PROVIDENCE, R.I. (AP) - A new study of drug overdose deaths in Rhode Island finds that the proportion involving fentanyl is increasing, and around half of the accidental drug overdose deaths in the state from 2014 to 2016 were due to fentanyl.
“To see the proportion of overdose deaths increasing to over 50 percent in 2016 is very alarming,” said Brandon Marshall, assistant professor of epidemiology at Brown University and one of the study’s authors. “We would be doing much better in addressing the overdose crisis if it weren’t for fentanyl.”
The study, published Wednesday in the International Journal of Drug Policy, provides another sign of fentanyl’s dramatic rise in overdose deaths. A handful of other states have reported similar increases in deaths related to fentanyl - the same opioid that killed the musician Prince - which can be 50 to 100 times as potent as morphine.
The researchers looked at all drug overdose deaths in Rhode Island from January 2014 to September 2016. During that period, they found a total of 778 overdose deaths, 46 percent of which were attributed to fentanyl. The number of deaths associated with fentanyl increased from 84 in 2014, or 35 percent, to 138 in the first nine months of 2016, or 56 percent.
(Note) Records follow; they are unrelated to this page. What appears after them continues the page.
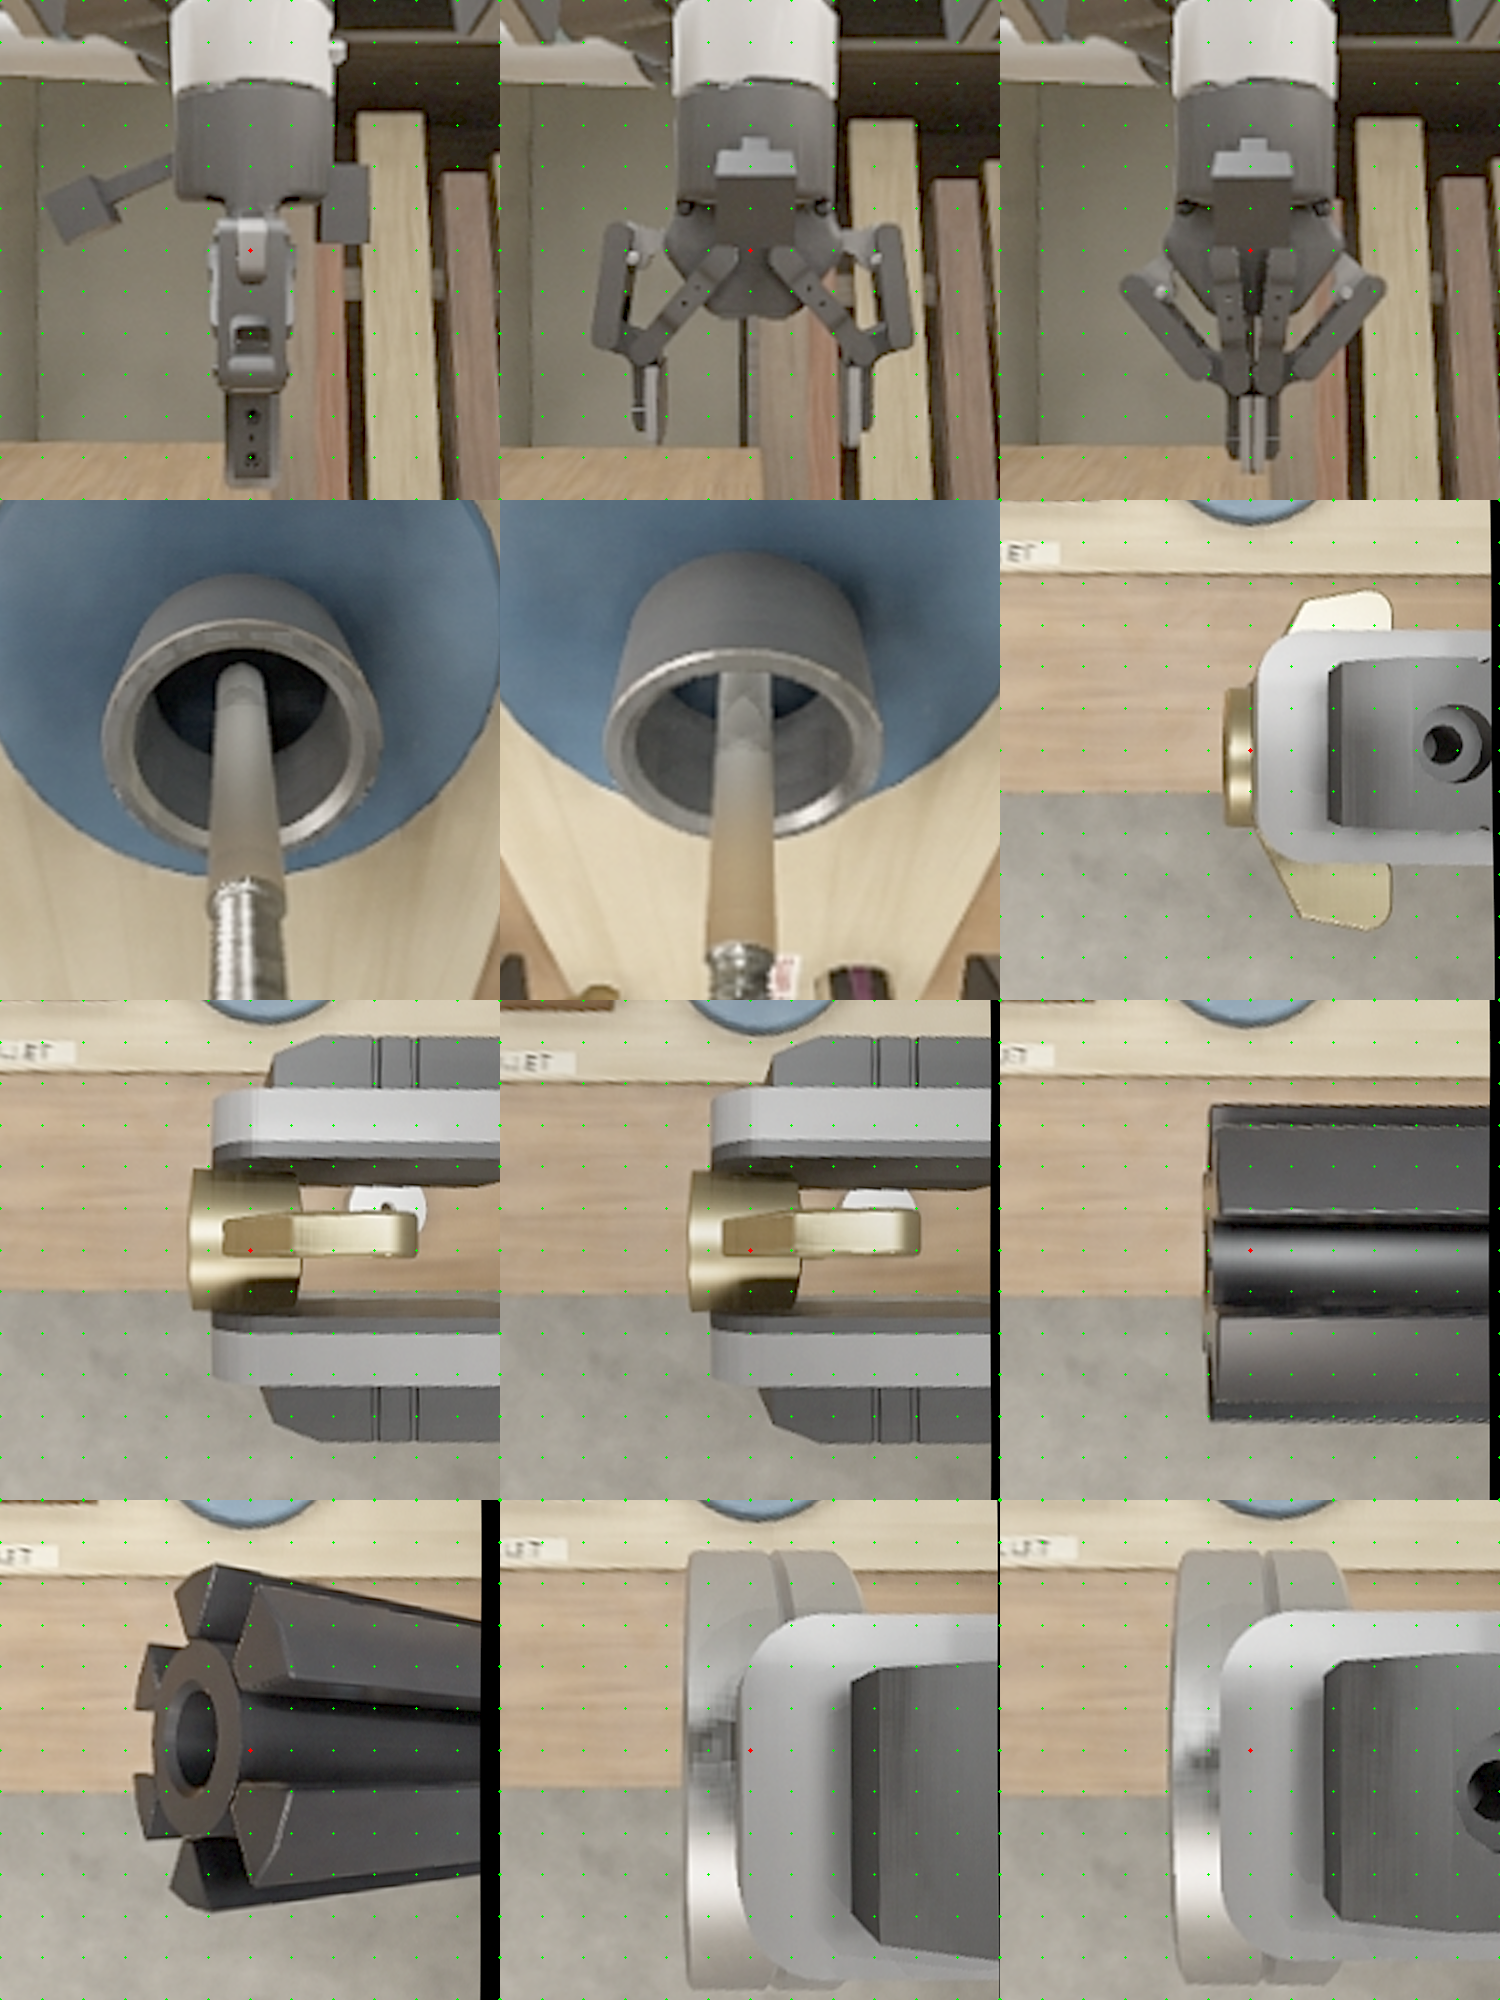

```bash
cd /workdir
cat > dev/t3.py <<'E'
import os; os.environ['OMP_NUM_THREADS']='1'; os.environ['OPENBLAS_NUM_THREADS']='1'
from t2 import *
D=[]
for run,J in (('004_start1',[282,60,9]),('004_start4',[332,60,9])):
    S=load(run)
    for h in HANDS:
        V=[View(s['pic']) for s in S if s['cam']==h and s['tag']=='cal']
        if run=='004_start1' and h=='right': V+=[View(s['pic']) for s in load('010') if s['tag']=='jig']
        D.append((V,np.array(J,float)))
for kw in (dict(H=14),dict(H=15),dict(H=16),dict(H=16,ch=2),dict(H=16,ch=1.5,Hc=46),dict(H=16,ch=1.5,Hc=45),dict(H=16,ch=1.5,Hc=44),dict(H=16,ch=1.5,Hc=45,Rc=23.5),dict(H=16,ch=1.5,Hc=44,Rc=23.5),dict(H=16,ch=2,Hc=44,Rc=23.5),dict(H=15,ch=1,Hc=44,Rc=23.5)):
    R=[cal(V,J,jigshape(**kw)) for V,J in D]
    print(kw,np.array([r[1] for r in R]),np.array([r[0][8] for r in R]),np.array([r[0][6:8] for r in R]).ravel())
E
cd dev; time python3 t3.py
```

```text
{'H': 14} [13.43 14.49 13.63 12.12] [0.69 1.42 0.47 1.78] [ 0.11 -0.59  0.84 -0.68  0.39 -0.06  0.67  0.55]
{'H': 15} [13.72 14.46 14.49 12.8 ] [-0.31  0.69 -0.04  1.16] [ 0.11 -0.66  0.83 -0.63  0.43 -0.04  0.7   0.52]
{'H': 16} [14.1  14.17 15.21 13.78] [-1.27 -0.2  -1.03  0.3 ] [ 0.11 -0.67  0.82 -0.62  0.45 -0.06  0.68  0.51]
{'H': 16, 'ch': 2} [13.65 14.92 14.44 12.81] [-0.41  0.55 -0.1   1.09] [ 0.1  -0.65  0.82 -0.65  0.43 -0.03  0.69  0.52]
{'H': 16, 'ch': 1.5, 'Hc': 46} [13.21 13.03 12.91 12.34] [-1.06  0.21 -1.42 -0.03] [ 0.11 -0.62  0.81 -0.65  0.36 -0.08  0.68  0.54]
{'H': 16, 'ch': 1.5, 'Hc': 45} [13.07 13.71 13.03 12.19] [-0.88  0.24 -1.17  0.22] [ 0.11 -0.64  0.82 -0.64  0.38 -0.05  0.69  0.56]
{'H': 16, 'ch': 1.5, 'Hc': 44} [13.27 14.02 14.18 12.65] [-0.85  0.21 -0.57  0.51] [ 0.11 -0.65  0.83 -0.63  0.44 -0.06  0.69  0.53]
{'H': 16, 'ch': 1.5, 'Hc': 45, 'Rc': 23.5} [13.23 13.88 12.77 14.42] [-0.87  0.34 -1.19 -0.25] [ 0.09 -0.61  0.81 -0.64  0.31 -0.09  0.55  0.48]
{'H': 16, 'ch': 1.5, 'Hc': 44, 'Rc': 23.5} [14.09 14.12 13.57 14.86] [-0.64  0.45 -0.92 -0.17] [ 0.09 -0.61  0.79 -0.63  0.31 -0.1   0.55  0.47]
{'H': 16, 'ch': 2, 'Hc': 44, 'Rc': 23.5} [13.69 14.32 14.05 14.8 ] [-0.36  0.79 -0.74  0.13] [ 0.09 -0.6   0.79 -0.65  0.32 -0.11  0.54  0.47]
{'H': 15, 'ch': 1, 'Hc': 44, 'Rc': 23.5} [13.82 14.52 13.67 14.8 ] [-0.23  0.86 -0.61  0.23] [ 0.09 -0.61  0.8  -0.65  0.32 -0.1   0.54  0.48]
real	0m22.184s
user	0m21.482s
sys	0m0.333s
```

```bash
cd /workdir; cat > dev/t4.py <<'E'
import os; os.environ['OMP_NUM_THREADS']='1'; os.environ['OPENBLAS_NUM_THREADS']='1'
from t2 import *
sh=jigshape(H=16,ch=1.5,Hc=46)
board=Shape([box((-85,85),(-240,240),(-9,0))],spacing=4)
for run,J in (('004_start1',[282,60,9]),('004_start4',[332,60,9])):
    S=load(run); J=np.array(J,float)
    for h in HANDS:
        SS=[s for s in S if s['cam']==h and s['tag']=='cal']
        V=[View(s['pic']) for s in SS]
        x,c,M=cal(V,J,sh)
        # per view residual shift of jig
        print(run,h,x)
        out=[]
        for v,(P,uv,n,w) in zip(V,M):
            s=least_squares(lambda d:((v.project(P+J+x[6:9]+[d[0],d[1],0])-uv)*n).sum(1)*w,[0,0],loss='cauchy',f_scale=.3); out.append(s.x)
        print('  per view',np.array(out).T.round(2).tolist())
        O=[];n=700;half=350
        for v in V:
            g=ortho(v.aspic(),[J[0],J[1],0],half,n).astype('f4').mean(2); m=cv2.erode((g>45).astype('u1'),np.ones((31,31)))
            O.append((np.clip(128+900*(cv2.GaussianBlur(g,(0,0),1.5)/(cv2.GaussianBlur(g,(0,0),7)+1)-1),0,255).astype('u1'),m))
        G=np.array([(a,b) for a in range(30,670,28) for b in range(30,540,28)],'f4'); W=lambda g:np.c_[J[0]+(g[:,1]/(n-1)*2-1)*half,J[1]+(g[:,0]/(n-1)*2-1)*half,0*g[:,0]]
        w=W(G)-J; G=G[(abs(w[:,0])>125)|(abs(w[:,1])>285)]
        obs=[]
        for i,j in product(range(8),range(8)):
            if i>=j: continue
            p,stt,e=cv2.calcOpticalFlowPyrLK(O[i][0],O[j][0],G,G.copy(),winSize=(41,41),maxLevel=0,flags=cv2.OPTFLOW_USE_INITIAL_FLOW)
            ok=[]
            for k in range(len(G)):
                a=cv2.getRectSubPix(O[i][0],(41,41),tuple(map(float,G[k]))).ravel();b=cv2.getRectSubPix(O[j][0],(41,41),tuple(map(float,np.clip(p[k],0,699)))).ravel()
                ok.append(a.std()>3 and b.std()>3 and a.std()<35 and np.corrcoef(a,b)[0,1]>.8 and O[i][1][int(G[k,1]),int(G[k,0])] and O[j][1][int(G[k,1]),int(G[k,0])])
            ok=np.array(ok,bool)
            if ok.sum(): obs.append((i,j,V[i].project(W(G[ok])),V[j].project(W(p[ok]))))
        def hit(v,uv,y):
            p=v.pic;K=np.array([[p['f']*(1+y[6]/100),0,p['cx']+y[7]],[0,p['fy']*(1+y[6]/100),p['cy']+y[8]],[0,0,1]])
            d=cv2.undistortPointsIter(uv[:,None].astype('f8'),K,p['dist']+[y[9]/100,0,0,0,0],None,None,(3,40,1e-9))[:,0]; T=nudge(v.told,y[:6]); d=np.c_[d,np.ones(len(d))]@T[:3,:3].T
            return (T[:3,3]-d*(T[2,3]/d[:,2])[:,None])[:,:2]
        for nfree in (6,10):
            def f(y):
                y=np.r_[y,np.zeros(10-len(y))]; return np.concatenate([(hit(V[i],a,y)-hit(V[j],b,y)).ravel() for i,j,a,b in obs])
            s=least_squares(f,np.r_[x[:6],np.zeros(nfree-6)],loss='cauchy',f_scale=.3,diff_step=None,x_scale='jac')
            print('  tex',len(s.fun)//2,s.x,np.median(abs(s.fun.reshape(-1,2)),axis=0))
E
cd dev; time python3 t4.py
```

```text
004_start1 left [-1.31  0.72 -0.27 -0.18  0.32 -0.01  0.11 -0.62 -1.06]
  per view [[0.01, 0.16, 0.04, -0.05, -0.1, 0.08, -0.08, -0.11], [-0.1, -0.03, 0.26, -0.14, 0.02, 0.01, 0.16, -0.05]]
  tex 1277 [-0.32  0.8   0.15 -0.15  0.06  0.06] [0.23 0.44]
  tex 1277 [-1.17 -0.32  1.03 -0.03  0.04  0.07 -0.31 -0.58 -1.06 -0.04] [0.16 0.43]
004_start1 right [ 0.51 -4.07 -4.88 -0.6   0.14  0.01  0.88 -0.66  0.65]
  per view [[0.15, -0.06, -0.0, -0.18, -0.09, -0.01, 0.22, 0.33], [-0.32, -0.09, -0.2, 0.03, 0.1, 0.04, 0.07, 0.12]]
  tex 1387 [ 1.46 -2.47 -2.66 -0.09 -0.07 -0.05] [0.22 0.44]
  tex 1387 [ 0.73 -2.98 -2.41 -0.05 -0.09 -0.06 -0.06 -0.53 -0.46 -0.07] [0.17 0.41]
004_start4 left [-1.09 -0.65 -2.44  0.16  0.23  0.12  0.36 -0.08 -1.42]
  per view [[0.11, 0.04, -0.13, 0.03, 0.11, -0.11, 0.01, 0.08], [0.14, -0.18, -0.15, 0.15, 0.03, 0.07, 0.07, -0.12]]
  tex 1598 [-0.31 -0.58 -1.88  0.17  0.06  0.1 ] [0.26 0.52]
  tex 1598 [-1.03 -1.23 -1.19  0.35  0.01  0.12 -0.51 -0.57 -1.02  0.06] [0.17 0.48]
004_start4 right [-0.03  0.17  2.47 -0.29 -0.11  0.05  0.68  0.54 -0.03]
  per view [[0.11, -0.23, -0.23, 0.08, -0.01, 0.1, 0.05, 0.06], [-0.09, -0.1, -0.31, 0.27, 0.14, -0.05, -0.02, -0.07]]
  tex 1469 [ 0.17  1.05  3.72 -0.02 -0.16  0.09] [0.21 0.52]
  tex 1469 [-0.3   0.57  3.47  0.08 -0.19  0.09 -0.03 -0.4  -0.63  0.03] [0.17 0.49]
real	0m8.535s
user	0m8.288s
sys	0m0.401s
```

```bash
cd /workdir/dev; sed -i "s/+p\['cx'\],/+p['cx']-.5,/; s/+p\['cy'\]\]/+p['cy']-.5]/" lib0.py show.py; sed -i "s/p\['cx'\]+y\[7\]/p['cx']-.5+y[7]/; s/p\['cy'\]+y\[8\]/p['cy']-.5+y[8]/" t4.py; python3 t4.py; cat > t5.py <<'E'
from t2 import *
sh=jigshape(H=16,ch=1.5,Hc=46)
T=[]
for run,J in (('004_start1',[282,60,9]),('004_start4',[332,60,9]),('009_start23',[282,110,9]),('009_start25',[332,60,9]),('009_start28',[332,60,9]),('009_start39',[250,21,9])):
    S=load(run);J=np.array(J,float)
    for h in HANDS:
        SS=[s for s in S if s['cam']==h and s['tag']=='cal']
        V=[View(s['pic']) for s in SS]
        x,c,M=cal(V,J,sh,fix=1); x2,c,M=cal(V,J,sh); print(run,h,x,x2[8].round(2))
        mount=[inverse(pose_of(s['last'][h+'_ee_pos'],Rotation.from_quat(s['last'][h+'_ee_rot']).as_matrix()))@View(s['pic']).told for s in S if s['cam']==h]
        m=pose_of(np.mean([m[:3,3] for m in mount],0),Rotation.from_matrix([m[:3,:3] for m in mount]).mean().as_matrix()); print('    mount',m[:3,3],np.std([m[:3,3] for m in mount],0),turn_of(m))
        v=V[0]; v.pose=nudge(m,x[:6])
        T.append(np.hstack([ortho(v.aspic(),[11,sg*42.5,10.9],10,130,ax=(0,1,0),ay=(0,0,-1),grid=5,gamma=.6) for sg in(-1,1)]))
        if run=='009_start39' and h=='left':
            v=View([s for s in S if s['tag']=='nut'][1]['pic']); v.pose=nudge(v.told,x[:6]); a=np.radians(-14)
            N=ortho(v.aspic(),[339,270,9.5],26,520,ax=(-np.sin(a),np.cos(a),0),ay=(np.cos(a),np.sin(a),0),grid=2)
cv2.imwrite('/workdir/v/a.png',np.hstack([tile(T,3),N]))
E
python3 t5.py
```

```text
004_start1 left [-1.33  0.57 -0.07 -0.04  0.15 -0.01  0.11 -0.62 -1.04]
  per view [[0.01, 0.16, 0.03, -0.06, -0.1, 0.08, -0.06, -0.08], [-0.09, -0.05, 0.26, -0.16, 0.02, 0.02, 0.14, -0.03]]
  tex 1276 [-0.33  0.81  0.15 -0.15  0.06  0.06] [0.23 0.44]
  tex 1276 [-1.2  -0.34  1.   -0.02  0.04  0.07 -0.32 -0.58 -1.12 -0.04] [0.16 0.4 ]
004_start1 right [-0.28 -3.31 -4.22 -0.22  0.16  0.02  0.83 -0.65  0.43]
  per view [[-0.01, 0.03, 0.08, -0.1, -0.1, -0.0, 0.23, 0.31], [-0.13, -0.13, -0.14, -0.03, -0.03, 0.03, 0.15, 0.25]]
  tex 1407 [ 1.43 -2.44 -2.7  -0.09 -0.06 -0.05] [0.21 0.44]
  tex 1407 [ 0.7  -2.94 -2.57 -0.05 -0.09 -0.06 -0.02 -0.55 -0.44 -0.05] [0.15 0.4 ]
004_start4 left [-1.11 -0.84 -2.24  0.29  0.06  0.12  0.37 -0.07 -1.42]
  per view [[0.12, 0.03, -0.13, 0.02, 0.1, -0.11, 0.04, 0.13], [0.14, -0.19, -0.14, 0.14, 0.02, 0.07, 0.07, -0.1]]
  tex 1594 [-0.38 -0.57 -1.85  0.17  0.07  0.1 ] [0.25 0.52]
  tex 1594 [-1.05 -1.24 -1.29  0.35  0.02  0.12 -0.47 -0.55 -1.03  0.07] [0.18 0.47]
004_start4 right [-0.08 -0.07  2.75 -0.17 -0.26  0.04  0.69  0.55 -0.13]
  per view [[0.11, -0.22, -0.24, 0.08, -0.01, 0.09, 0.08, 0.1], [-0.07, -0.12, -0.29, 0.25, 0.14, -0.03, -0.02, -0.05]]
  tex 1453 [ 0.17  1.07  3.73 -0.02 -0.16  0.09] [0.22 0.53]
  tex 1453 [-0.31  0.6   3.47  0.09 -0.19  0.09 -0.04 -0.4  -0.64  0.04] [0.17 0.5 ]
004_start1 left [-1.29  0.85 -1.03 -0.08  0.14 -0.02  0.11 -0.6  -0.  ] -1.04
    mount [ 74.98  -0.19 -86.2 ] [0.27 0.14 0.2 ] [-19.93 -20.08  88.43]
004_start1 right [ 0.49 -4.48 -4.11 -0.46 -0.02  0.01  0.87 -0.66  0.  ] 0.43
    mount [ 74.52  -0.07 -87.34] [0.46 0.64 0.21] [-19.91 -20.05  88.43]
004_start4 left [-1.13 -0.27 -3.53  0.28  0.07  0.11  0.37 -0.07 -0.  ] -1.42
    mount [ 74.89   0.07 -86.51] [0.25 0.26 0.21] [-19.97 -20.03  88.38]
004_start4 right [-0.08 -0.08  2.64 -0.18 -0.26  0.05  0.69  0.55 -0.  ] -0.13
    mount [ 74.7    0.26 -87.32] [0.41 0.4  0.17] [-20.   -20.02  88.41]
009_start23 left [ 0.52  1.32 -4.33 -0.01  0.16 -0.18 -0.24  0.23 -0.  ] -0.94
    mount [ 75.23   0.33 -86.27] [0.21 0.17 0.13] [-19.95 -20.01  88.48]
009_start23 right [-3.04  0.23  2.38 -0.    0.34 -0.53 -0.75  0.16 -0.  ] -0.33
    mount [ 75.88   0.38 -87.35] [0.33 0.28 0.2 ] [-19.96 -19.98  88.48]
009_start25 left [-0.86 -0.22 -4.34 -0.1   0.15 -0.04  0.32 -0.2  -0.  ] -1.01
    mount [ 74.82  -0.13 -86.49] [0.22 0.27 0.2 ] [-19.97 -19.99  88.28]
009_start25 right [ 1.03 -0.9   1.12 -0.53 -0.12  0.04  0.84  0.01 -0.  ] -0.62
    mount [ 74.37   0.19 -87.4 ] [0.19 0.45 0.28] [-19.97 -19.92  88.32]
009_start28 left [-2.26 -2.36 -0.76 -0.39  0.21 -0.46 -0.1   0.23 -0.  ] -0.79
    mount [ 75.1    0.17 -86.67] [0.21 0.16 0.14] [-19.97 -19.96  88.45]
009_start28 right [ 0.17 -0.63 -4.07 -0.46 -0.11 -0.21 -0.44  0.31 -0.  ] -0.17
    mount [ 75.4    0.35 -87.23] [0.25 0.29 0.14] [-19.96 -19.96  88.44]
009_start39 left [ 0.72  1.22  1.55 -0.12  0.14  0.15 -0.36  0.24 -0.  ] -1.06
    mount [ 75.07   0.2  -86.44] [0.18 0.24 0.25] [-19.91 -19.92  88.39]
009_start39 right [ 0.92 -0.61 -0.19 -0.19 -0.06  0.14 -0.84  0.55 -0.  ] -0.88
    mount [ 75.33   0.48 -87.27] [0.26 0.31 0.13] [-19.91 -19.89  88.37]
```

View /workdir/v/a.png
The study also found that more than one in four of those who died of fentanyl-related overdoses were young, between the ages of 18 and 29. Marshall said that’s in contrast to non-fentanyl overdoses, which tended to skew older.
“This is really a new trend and something that is alarming. We need to focus our overdose prevention efforts in younger people now,” he said. “Fentanyl is just so deadly that the lifetime risk of death is now much younger.”
The researchers also found that cocaine, a non-opioid, was involved in a relatively high number of the fentanyl deaths. New York City health officials this month said provisional 2017 data suggests fentanyl is present in more than one-third of overdose deaths involving cocaine without heroin, and warned that recreational cocaine users are at “exceptionally high risk” of overdose.
“We’re looking at it more, but I think given the evidence in New York City, the message is that fentanyl can pop up in any kinds of illicit drugs,” Marshall said.
He added that it’s not clear whether it’s being put into cocaine purposely, or whether it’s inadvertent because of how the drugs are mixed and handled.